After we adopted Fifi the cat (just an FYI, I had nothing to do with the name), a flood of memories I had forgotten (or perhaps blocked out) came bursting back to me after all these years. I remembered that whenever I visited a friend who owned a cat, at some point in the covo, they’d usually say something to the effect of,

“Oh wow, my cat, Mr. SaucyBritches, seems to really like you for some reason.”
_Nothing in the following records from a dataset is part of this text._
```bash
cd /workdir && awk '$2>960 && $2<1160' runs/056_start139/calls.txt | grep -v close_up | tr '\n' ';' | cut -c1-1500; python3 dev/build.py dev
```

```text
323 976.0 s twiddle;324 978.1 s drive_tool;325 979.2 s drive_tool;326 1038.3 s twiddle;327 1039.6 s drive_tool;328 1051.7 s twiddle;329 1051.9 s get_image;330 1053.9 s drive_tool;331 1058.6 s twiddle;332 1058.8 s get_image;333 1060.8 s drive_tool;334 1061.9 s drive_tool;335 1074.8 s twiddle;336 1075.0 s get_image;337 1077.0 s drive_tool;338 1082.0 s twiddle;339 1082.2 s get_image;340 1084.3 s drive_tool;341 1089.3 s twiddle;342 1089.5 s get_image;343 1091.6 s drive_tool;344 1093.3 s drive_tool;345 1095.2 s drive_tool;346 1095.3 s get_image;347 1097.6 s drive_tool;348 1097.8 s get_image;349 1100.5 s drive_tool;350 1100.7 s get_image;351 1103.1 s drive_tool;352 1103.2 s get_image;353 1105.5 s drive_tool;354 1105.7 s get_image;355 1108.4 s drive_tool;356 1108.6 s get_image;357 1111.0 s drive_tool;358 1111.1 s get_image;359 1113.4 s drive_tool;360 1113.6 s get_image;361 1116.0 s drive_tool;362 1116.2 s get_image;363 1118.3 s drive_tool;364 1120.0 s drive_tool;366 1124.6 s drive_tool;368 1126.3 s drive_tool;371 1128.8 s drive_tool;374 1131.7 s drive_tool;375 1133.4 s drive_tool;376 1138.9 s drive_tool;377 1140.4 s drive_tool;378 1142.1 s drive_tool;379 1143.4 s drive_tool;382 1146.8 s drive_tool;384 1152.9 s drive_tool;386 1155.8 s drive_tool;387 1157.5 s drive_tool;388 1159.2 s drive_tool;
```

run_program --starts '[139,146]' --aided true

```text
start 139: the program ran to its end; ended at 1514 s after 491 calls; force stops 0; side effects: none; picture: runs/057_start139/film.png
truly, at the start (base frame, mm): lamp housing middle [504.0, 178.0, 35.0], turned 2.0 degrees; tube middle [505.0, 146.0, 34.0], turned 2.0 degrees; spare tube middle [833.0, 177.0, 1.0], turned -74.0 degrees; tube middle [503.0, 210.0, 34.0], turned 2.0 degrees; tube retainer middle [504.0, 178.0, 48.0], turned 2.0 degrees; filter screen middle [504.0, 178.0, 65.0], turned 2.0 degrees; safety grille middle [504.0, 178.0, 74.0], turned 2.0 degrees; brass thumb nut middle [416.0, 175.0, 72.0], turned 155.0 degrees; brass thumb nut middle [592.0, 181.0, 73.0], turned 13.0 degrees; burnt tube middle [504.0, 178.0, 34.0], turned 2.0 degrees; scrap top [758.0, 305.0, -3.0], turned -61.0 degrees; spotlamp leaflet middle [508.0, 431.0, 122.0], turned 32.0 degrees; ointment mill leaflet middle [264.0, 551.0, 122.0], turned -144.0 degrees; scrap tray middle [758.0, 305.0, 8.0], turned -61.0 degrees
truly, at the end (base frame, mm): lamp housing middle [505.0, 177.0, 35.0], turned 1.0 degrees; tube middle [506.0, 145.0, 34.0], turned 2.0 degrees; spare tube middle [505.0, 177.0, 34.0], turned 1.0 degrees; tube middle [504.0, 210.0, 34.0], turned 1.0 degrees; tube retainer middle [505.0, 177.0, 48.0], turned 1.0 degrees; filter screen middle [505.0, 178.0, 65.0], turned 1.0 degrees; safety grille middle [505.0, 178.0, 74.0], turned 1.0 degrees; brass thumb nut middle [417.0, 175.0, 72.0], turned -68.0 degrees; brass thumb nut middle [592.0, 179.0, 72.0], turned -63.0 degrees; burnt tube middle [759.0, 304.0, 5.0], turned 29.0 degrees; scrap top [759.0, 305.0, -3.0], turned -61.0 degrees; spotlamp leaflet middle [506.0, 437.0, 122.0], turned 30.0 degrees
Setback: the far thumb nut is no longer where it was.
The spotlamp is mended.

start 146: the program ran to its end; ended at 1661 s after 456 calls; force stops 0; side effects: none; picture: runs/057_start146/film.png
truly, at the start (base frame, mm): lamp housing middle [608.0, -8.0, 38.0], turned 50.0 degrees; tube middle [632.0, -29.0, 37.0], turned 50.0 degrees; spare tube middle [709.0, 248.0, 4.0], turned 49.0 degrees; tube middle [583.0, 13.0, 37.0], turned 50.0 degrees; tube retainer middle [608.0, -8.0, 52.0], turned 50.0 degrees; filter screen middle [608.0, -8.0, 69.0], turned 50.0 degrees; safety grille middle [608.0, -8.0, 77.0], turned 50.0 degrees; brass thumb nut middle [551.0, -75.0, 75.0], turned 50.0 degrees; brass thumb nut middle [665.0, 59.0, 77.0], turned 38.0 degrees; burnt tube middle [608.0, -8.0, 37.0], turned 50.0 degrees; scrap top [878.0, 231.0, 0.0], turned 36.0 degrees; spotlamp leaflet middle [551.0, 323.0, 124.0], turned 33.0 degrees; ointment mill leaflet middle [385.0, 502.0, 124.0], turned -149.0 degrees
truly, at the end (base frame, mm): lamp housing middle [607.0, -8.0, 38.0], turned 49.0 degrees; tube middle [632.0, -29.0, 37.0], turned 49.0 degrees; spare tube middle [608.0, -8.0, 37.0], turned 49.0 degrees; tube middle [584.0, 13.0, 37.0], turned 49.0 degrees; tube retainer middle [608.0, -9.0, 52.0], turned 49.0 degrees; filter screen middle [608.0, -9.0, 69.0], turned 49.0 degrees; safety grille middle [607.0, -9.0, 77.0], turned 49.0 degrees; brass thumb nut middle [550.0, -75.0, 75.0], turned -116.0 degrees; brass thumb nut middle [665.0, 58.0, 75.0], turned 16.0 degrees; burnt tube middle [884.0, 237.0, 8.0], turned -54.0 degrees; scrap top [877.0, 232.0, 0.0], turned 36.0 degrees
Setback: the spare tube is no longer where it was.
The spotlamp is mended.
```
Chances are, I wouldn’t have remembered if this was just a one-time occurrence. But, because this reaction was communicated verbally several times by various cat owners, it must have stuck with me somewhere, despite nearly forgetting about them. I never gave it much thought, probably because I was distracted by getting stoned alongside my friends. Honestly, my buddies could have easily said, “Oh, serial killers seem to really like you.”

To be clear, as far as I know, nobody has ever said that to me, but the same principle applies. If it was just a one-time thing, I’d probably think the person was high or something. But if multiple people (especially serial killers) said that, it’s bound to stay there somewhere. Side note: You may find it upsetting that I tangentially compared cats to serial killers, but that’s only because most cats are serial killers if you think about it. They crave a routine, even if it’s weird; they bring you trophies of their kills; they stare at you uncomfortably; they stalk their prey; they often, but not always, torture their prey. Cats are the serial killers of the animal kingdom.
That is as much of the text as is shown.